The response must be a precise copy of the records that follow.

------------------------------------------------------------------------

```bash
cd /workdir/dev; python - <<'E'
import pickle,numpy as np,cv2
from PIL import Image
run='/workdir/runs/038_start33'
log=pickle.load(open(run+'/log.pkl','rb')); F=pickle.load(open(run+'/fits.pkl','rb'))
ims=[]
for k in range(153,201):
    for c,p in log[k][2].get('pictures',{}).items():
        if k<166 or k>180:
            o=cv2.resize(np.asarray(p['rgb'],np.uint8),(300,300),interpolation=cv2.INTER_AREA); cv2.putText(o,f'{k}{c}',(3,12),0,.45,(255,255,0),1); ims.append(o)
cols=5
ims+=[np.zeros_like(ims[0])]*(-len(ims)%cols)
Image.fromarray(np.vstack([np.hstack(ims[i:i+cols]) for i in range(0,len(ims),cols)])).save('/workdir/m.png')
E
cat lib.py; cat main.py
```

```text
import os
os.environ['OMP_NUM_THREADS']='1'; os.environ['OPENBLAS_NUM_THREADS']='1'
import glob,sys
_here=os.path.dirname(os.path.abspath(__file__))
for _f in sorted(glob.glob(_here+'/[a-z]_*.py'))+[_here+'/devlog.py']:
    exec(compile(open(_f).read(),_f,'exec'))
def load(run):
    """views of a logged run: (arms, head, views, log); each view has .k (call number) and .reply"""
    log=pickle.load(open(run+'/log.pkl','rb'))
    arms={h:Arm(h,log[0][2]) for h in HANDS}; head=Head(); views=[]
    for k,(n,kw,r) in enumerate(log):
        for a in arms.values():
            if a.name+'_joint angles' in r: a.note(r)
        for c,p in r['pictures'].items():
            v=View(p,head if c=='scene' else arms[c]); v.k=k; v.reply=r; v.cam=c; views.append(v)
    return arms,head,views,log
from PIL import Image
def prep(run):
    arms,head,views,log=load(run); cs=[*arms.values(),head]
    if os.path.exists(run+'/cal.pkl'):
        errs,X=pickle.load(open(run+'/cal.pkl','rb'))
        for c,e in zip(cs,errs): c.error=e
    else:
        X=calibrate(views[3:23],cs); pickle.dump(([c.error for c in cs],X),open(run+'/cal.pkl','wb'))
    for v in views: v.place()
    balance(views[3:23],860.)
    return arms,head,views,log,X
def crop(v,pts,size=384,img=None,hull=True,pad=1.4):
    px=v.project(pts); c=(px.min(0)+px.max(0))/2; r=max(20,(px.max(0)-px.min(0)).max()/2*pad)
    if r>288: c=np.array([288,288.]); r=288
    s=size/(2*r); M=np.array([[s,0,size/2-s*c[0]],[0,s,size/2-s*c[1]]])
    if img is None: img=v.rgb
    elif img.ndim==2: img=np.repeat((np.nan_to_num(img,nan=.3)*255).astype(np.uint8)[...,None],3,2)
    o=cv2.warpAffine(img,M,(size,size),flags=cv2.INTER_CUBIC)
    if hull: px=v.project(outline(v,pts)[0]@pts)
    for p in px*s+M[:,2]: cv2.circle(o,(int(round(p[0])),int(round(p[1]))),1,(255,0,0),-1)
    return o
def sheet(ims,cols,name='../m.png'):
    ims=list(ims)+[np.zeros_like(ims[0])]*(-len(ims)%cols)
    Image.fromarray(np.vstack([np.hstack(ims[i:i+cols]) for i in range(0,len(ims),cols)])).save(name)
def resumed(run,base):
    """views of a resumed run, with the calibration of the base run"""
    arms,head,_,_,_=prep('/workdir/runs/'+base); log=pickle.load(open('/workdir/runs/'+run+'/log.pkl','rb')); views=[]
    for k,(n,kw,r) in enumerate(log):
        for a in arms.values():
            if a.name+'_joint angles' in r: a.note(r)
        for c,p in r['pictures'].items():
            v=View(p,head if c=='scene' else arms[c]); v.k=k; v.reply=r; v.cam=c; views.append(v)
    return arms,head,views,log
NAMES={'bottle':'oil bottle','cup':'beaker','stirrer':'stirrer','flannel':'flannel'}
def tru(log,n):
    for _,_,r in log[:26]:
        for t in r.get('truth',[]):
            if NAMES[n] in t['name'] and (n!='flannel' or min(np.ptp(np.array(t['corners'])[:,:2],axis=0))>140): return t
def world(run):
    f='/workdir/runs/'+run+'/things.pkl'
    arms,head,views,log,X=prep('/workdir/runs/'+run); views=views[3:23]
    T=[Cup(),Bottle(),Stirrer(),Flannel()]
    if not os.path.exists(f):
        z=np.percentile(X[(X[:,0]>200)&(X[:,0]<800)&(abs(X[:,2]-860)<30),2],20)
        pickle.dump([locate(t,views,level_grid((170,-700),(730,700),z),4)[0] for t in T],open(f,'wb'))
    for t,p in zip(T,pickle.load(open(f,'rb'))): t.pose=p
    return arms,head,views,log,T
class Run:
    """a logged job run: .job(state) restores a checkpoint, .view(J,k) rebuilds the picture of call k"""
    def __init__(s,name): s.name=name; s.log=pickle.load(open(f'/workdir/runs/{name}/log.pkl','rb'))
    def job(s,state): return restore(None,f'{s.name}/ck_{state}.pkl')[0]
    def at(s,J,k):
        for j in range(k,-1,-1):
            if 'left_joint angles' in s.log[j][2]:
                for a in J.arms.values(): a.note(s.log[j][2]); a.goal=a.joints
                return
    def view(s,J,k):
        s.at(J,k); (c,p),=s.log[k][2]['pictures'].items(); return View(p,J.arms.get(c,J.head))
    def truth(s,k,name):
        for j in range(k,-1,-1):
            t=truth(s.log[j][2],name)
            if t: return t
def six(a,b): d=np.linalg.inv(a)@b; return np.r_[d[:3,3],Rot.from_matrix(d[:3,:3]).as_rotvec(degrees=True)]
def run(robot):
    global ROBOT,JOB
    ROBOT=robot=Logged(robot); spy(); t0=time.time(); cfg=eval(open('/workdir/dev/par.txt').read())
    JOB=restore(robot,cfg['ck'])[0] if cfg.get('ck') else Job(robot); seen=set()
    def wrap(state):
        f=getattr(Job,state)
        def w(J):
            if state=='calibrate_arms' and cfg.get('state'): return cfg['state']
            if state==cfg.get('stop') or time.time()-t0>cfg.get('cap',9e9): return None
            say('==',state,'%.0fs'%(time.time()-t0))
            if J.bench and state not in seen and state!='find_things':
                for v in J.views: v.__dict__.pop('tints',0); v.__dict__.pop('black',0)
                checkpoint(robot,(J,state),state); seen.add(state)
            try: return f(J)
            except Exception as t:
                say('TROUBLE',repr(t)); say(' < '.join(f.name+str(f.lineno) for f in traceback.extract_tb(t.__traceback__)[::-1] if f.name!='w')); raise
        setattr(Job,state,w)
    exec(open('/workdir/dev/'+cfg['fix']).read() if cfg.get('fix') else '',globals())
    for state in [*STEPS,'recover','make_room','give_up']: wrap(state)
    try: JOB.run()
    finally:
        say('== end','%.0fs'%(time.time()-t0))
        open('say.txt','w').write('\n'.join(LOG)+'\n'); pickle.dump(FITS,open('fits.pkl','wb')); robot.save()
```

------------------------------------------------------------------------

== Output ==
```bash
cd /workdir/dev; python - <<'E'
import pickle,numpy as np,cv2
from PIL import Image
run='/workdir/runs/038_start33'
log=pickle.load(open(run+'/log.pkl','rb')); F=pickle.load(open(run+'/fits.pkl','rb'))
ims=[]
for k in range(153,201):
    for c,p in log[k][2].get('pictures',{}).items():
        if k<166 or k>180:
            o=cv2.resize(np.asarray(p['rgb'],np.uint8),(300,300),interpolation=cv2.INTER_AREA); cv2.putText(o,f'{k}{c}',(3,12),0,.45,(255,255,0),1); ims.append(o)
cols=5
ims+=[np.zeros_like(ims[0])]*(-len(ims)%cols)
Image.fromarray(np.vstack([np.hstack(ims[i:i+cols]) for i in range(0,len(ims),cols)])).save('/workdir/m.png')
E
cat lib.py; cat main.py
```

```text
import os
os.environ['OMP_NUM_THREADS']='1'; os.environ['OPENBLAS_NUM_THREADS']='1'
import glob,sys
_here=os.path.dirname(os.path.abspath(__file__))
for _f in sorted(glob.glob(_here+'/[a-z]_*.py'))+[_here+'/devlog.py']:
    exec(compile(open(_f).read(),_f,'exec'))
def load(run):
    """views of a logged run: (arms, head, views, log); each view has .k (call number) and .reply"""
    log=pickle.load(open(run+'/log.pkl','rb'))
    arms={h:Arm(h,log[0][2]) for h in HANDS}; head=Head(); views=[]
    for k,(n,kw,r) in enumerate(log):
        for a in arms.values():
            if a.name+'_joint angles' in r: a.note(r)
        for c,p in r['pictures'].items():
            v=View(p,head if c=='scene' else arms[c]); v.k=k; v.reply=r; v.cam=c; views.append(v)
    return arms,head,views,log
from PIL import Image
def prep(run):
    arms,head,views,log=load(run); cs=[*arms.values(),head]
    if os.path.exists(run+'/cal.pkl'):
        errs,X=pickle.load(open(run+'/cal.pkl','rb'))
        for c,e in zip(cs,errs): c.error=e
    else:
        X=calibrate(views[3:23],cs); pickle.dump(([c.error for c in cs],X),open(run+'/cal.pkl','wb'))
    for v in views: v.place()
    balance(views[3:23],860.)
    return arms,head,views,log,X
def crop(v,pts,size=384,img=None,hull=True,pad=1.4):
    px=v.project(pts); c=(px.min(0)+px.max(0))/2; r=max(20,(px.max(0)-px.min(0)).max()/2*pad)
    if r>288: c=np.array([288,288.]); r=288
    s=size/(2*r); M=np.array([[s,0,size/2-s*c[0]],[0,s,size/2-s*c[1]]])
    if img is None: img=v.rgb
    elif img.ndim==2: img=np.repeat((np.nan_to_num(img,nan=.3)*255).astype(np.uint8)[...,None],3,2)
    o=cv2.warpAffine(img,M,(size,size),flags=cv2.INTER_CUBIC)
    if hull: px=v.project(outline(v,pts)[0]@pts)
    for p in px*s+M[:,2]: cv2.circle(o,(int(round(p[0])),int(round(p[1]))),1,(255,0,0),-1)
    return o
def sheet(ims,cols,name='../m.png'):
    ims=list(ims)+[np.zeros_like(ims[0])]*(-len(ims)%cols)
    Image.fromarray(np.vstack([np.hstack(ims[i:i+cols]) for i in range(0,len(ims),cols)])).save(name)
def resumed(run,base):
    """views of a resumed run, with the calibration of the base run"""
    arms,head,_,_,_=prep('/workdir/runs/'+base); log=pickle.load(open('/workdir/runs/'+run+'/log.pkl','rb')); views=[]
    for k,(n,kw,r) in enumerate(log):
        for a in arms.values():
            if a.name+'_joint angles' in r: a.note(r)
        for c,p in r['pictures'].items():
            v=View(p,head if c=='scene' else arms[c]); v.k=k; v.reply=r; v.cam=c; views.append(v)
    return arms,head,views,log
NAMES={'bottle':'oil bottle','cup':'beaker','stirrer':'stirrer','flannel':'flannel'}
def tru(log,n):
    for _,_,r in log[:26]:
        for t in r.get('truth',[]):
            if NAMES[n] in t['name'] and (n!='flannel' or min(np.ptp(np.array(t['corners'])[:,:2],axis=0))>140): return t
def world(run):
    f='/workdir/runs/'+run+'/things.pkl'
    arms,head,views,log,X=prep('/workdir/runs/'+run); views=views[3:23]
    T=[Cup(),Bottle(),Stirrer(),Flannel()]
    if not os.path.exists(f):
        z=np.percentile(X[(X[:,0]>200)&(X[:,0]<800)&(abs(X[:,2]-860)<30),2],20)
        pickle.dump([locate(t,views,level_grid((170,-700),(730,700),z),4)[0] for t in T],open(f,'wb'))
    for t,p in zip(T,pickle.load(open(f,'rb'))): t.pose=p
    return arms,head,views,log,T
class Run:
    """a logged job run: .job(state) restores a checkpoint, .view(J,k) rebuilds the picture of call k"""
    def __init__(s,name): s.name=name; s.log=pickle.load(open(f'/workdir/runs/{name}/log.pkl','rb'))
    def job(s,state): return restore(None,f'{s.name}/ck_{state}.pkl')[0]
    def at(s,J,k):
        for j in range(k,-1,-1):
            if 'left_joint angles' in s.log[j][2]:
                for a in J.arms.values(): a.note(s.log[j][2]); a.goal=a.joints
                return
    def view(s,J,k):
        s.at(J,k); (c,p),=s.log[k][2]['pictures'].items(); return View(p,J.arms.get(c,J.head))
    def truth(s,k,name):
        for j in range(k,-1,-1):
            t=truth(s.log[j][2],name)
            if t: return t
def six(a,b): d=np.linalg.inv(a)@b; return np.r_[d[:3,3],Rot.from_matrix(d[:3,:3]).as_rotvec(degrees=True)]
def run(robot):
    global ROBOT,JOB
    ROBOT=robot=Logged(robot); spy(); t0=time.time(); cfg=eval(open('/workdir/dev/par.txt').read())
    JOB=restore(robot,cfg['ck'])[0] if cfg.get('ck') else Job(robot); seen=set()
    def wrap(state):
        f=getattr(Job,state)
        def w(J):
            if state=='calibrate_arms' and cfg.get('state'): return cfg['state']
            if state==cfg.get('stop') or time.time()-t0>cfg.get('cap',9e9): return None
            say('==',state,'%.0fs'%(time.time()-t0))
            if J.bench and state not in seen and state!='find_things':
                for v in J.views: v.__dict__.pop('tints',0); v.__dict__.pop('black',0)
                checkpoint(robot,(J,state),state); seen.add(state)
            try: return f(J)
            except Exception as t:
                say('TROUBLE',repr(t)); say(' < '.join(f.name+str(f.lineno) for f in traceback.extract_tb(t.__traceback__)[::-1] if f.name!='w')); raise
        setattr(Job,state,w)
    exec(open('/workdir/dev/'+cfg['fix']).read() if cfg.get('fix') else '',globals())
    for state in [*STEPS,'recover','make_room','give_up']: wrap(state)
    try: JOB.run()
    finally:
        say('== end','%.0fs'%(time.time()-t0))
        open('say.txt','w').write('\n'.join(LOG)+'\n'); pickle.dump(FITS,open('fits.pkl','wb')); robot.save()
```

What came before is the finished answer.